Dans un pays où existe une tradition de revues féminines et féministes – la première a été créée en 1903 – An An traduit bien l’évolution du rôle de la femme. Près de 90 ans auparavant, Hiratsuka Raichô avait écrit dans le premier numéro de la revue Seitô que “la femme était à l’origine un vrai soleil. C’était un être à part entière. Aujourd’hui, la femme est une lune. Elle dépend des autres pour vivre ; elle brille grâce à la lumière des autres ; elle est semblable au visage pâle d’un malade”. Avec la création d’An An, il apparaît clairement que les choses sont en train de changer et pour longtemps. Bref, le magazine accompagne l’épanouissement d’une Japonaise plus forte et plus indépendante des hommes.

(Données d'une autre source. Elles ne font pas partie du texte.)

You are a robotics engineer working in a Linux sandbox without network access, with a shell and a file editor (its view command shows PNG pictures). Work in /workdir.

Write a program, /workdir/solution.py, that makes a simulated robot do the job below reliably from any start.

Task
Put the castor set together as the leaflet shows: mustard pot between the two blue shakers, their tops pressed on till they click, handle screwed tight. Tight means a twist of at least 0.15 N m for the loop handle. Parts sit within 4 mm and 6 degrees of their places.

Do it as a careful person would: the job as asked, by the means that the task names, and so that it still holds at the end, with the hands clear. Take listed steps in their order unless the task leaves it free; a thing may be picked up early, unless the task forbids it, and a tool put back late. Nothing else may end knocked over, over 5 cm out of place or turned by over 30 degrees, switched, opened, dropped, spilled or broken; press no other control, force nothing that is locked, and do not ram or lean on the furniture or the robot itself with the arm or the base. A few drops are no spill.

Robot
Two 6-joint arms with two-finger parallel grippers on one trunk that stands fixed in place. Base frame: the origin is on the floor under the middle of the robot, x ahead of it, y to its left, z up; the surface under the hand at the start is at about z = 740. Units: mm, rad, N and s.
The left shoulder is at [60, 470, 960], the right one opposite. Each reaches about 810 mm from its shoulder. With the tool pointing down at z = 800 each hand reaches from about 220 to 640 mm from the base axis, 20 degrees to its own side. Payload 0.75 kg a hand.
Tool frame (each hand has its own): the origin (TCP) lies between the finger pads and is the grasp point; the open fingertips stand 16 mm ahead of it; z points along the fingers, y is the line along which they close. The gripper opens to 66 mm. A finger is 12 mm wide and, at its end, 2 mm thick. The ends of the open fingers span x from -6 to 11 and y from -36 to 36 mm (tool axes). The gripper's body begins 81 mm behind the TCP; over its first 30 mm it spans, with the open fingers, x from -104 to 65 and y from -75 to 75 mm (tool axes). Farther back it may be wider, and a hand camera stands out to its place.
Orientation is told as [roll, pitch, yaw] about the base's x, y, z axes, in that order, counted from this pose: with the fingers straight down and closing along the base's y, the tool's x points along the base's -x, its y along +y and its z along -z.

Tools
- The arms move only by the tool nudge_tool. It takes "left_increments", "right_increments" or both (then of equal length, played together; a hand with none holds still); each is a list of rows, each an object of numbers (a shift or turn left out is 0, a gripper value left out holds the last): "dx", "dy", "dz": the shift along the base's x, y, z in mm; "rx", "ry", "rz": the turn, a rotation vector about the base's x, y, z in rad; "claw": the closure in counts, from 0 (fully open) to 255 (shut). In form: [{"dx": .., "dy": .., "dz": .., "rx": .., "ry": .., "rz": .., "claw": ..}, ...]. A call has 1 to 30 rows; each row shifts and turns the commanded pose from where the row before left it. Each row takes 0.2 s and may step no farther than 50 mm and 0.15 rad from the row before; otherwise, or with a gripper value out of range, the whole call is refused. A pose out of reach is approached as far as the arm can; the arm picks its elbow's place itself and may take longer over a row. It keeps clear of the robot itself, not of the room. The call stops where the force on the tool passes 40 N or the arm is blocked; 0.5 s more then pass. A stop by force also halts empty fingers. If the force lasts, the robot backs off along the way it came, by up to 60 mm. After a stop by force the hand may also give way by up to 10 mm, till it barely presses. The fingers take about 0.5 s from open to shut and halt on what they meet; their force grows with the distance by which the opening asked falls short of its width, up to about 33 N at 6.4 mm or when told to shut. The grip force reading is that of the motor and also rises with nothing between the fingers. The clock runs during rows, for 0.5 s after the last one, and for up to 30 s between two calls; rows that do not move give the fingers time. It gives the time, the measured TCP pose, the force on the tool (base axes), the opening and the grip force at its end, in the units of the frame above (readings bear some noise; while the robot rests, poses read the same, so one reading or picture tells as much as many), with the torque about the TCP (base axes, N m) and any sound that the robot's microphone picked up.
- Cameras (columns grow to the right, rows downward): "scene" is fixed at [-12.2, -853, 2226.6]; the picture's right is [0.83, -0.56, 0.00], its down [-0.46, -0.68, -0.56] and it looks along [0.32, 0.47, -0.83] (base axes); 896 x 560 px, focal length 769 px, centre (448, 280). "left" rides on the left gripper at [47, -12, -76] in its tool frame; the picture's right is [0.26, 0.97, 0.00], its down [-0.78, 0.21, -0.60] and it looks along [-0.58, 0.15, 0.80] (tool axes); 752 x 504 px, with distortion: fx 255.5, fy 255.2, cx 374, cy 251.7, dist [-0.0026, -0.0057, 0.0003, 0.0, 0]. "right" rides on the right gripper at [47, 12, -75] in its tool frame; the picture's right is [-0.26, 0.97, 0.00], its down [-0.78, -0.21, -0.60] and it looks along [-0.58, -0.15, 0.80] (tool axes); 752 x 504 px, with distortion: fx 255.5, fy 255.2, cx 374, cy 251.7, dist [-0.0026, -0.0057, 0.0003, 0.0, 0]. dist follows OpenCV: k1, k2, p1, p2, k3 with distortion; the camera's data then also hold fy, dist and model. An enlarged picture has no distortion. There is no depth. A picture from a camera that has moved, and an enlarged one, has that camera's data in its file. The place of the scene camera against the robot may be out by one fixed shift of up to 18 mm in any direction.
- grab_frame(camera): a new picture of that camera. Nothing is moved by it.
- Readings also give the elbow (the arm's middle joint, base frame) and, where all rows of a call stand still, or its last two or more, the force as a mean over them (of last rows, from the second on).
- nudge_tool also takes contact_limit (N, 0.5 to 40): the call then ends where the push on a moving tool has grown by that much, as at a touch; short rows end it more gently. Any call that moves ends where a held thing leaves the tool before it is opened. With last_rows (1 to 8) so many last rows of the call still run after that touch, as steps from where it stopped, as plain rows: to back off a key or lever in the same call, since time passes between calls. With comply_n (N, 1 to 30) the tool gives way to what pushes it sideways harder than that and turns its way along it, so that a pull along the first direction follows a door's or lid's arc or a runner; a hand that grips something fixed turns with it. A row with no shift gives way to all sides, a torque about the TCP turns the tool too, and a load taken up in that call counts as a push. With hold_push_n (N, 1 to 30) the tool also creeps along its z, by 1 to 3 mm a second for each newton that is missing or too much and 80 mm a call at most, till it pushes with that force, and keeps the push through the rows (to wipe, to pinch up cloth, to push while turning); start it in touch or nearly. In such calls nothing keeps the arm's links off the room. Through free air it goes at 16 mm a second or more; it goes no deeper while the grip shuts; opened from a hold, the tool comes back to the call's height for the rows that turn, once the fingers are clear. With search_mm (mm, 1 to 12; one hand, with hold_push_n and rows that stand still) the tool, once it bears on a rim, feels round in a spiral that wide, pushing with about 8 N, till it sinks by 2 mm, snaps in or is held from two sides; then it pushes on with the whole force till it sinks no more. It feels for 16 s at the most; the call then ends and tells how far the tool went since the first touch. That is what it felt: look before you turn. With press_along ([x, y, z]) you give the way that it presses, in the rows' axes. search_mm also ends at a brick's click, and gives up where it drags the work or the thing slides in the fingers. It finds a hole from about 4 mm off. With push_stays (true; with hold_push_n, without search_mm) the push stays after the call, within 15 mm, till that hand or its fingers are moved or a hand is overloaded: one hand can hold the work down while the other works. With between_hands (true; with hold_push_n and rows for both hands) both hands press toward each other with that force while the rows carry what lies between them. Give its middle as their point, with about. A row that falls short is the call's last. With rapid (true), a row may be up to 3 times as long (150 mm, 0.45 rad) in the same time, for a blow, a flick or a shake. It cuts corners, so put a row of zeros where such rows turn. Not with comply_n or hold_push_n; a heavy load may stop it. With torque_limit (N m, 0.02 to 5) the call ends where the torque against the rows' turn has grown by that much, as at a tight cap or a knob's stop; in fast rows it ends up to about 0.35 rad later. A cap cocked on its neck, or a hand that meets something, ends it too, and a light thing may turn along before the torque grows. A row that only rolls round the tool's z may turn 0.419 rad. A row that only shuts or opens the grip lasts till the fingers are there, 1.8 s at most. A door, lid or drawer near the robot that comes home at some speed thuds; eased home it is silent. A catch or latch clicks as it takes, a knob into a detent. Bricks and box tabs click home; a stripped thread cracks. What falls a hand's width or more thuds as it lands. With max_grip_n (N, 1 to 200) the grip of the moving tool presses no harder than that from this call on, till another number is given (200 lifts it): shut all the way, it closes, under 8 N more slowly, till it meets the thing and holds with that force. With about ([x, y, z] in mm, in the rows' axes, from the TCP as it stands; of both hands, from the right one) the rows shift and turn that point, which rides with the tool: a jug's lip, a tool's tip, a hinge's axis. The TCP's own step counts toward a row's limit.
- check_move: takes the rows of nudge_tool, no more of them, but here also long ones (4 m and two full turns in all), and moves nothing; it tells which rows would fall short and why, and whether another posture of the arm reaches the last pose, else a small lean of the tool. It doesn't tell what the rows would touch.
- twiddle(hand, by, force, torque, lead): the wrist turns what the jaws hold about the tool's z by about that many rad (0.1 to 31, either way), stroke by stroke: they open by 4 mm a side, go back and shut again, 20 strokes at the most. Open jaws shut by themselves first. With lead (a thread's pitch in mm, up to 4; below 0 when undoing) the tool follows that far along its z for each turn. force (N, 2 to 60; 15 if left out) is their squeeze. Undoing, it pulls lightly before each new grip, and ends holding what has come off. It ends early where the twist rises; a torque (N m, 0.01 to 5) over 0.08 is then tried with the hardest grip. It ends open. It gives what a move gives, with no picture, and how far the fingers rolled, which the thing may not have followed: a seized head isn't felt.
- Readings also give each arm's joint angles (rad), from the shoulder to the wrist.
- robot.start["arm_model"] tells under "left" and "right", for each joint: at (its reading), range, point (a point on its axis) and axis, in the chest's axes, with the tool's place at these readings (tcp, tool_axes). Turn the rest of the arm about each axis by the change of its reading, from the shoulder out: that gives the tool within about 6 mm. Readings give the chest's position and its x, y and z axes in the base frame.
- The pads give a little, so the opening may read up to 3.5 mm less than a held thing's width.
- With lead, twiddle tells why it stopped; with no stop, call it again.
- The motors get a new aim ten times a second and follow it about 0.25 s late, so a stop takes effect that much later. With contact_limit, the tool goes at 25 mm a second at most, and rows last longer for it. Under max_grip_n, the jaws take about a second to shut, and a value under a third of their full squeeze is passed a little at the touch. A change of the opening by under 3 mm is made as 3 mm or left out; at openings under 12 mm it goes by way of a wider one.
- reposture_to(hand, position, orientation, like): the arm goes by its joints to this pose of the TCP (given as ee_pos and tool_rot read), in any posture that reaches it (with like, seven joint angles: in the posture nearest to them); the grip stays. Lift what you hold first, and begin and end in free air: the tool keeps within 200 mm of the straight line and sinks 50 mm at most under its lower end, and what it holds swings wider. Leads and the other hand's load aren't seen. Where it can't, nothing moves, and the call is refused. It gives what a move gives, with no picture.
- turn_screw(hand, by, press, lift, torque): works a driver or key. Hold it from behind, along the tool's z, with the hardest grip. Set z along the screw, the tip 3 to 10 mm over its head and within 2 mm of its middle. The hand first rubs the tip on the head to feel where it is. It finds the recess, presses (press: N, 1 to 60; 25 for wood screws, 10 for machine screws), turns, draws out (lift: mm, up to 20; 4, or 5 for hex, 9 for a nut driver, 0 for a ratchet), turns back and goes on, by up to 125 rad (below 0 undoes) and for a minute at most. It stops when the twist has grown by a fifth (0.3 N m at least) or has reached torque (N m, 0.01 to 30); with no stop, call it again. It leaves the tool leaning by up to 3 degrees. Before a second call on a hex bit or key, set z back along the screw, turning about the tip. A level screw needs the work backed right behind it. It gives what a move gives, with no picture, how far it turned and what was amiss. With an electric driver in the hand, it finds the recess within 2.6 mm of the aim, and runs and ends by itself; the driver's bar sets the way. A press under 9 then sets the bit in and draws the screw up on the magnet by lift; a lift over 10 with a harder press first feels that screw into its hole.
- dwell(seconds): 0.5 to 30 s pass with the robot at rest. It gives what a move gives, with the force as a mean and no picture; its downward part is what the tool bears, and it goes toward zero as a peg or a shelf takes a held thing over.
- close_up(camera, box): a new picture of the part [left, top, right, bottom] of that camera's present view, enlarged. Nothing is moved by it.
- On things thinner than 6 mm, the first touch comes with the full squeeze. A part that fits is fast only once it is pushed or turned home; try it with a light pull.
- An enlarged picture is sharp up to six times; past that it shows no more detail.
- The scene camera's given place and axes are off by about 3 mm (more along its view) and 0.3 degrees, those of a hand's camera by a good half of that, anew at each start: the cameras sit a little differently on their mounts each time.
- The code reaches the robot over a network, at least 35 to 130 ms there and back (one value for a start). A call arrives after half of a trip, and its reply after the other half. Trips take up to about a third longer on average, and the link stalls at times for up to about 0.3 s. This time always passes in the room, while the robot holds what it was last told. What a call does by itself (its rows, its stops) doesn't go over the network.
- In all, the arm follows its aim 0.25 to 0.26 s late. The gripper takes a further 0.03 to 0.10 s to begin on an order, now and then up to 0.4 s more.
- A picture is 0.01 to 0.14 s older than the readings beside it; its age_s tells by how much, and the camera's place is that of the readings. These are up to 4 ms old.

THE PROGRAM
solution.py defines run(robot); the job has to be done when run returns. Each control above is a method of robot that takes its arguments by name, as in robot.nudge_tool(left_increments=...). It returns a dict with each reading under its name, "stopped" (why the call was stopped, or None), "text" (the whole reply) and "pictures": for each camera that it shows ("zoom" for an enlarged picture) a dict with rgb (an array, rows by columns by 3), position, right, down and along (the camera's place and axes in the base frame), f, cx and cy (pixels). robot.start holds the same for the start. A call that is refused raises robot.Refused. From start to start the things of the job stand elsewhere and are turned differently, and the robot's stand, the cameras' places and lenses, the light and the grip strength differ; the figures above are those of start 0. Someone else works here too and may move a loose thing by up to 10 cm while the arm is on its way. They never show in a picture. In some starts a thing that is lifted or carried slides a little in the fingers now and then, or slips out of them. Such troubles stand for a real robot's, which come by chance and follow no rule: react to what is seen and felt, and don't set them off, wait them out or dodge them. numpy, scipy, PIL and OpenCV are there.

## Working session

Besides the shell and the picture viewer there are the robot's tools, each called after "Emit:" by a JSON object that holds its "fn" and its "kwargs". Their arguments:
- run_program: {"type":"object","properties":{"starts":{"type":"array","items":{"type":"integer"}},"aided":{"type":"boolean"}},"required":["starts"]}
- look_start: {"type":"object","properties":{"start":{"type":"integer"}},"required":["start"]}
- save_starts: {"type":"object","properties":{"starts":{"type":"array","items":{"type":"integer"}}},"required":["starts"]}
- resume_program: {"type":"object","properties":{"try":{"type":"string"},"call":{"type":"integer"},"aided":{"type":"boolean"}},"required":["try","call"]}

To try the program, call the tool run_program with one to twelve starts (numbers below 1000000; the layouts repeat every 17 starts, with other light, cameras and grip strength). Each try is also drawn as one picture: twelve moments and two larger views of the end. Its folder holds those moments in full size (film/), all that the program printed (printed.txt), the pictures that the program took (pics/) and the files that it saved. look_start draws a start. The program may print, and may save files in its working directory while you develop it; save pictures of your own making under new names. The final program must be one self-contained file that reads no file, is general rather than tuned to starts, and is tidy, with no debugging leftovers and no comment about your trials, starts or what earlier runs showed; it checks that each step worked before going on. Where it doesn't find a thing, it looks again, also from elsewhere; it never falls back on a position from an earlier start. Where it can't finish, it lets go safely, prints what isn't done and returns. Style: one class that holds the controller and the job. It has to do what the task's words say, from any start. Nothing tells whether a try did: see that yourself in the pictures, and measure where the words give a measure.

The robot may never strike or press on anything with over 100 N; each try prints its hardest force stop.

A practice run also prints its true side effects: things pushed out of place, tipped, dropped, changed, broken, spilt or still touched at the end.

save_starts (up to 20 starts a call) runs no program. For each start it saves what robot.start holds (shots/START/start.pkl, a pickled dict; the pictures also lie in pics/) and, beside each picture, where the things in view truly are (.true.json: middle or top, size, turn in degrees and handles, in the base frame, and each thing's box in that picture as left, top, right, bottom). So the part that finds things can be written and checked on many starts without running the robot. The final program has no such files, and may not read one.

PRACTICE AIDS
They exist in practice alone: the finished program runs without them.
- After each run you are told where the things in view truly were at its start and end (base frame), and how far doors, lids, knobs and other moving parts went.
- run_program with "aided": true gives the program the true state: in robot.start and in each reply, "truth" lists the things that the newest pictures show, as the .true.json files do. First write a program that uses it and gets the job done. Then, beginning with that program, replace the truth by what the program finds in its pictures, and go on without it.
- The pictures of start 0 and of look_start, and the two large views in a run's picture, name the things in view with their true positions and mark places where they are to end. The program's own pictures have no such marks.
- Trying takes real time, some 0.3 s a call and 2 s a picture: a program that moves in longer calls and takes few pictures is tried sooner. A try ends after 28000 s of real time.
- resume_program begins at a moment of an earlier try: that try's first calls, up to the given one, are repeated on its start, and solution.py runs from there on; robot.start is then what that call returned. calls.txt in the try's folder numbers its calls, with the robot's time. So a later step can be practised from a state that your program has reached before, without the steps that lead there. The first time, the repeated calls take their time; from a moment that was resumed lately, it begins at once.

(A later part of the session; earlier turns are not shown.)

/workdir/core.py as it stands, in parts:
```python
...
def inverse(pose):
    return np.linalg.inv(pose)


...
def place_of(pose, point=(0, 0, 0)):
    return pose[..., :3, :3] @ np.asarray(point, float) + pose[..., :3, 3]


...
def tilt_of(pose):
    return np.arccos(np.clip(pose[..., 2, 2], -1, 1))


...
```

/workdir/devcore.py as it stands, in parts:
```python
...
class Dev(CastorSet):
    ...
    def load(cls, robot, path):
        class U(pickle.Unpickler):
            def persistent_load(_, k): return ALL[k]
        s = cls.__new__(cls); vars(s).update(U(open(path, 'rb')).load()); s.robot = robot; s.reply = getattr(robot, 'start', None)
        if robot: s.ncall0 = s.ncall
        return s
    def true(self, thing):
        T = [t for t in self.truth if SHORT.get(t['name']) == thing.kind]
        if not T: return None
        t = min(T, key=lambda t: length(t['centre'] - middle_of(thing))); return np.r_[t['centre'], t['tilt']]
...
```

Bien sûr, cela ne se manifeste pas immédiatement dans tous les secteurs de la vie. C’est d’abord dans le domaine des voyages qu’une prise des distances avec les conventions a commencé. Tandis que le nouveau bimensuel promeut la découverte de nouveaux univers à ses lectrices, la Japan Airlines met en service, le 1er juillet 1970, son premier Boeing 747. L’ère du Jumbo Jet et de la démocratisation du tourisme à l’étranger coïncide avec le lancement de la campagne Discover Japan (Disukabâ Japan) par la compagnie nationale des chemins de fer à l’automne de la même année. Malgré son slogan en anglais, ce programme de promotion du tourisme dans l’Archipel s’adresse avant tout au marché intérieur. Ce sont les femmes, les jeunes en particulier, qui vont répondre à cet appel. Là encore, elles font la démonstration de leur besoin de liberté. An An est encore une fois à leur côté pour les suivre sur cette voie. A l’époque, il s’agit encore d’une liberté éphémère car il existe une certaine pression sociale pour les amener à revenir dans le droit chemin, c’est-à-dire le mariage. A cette époque, les chansons à la mode ont pour titre Kekkonshiyô [Marions-nous, 1971] ou Hanayome [la Jeune mariée, 1973], mais l’on sent qu’une partie d’entre elles souhaitent s’affranchir des conventions et aller plus loin dans l’affirmation de leur indépendance notamment au niveau de l’emploi.
Dix ans après la sortie du premier numéro d’An An, un autre magazine marquera ce nouveau tournant. Il s’agit de l’hebdomadaire Torabâyu, du français “travail” lancé en février 1980. Il s’adresse à la “working woman”, désireuse de montrer qu’elle est bien plus qu’une simple consommatrice futile. La révolution continue.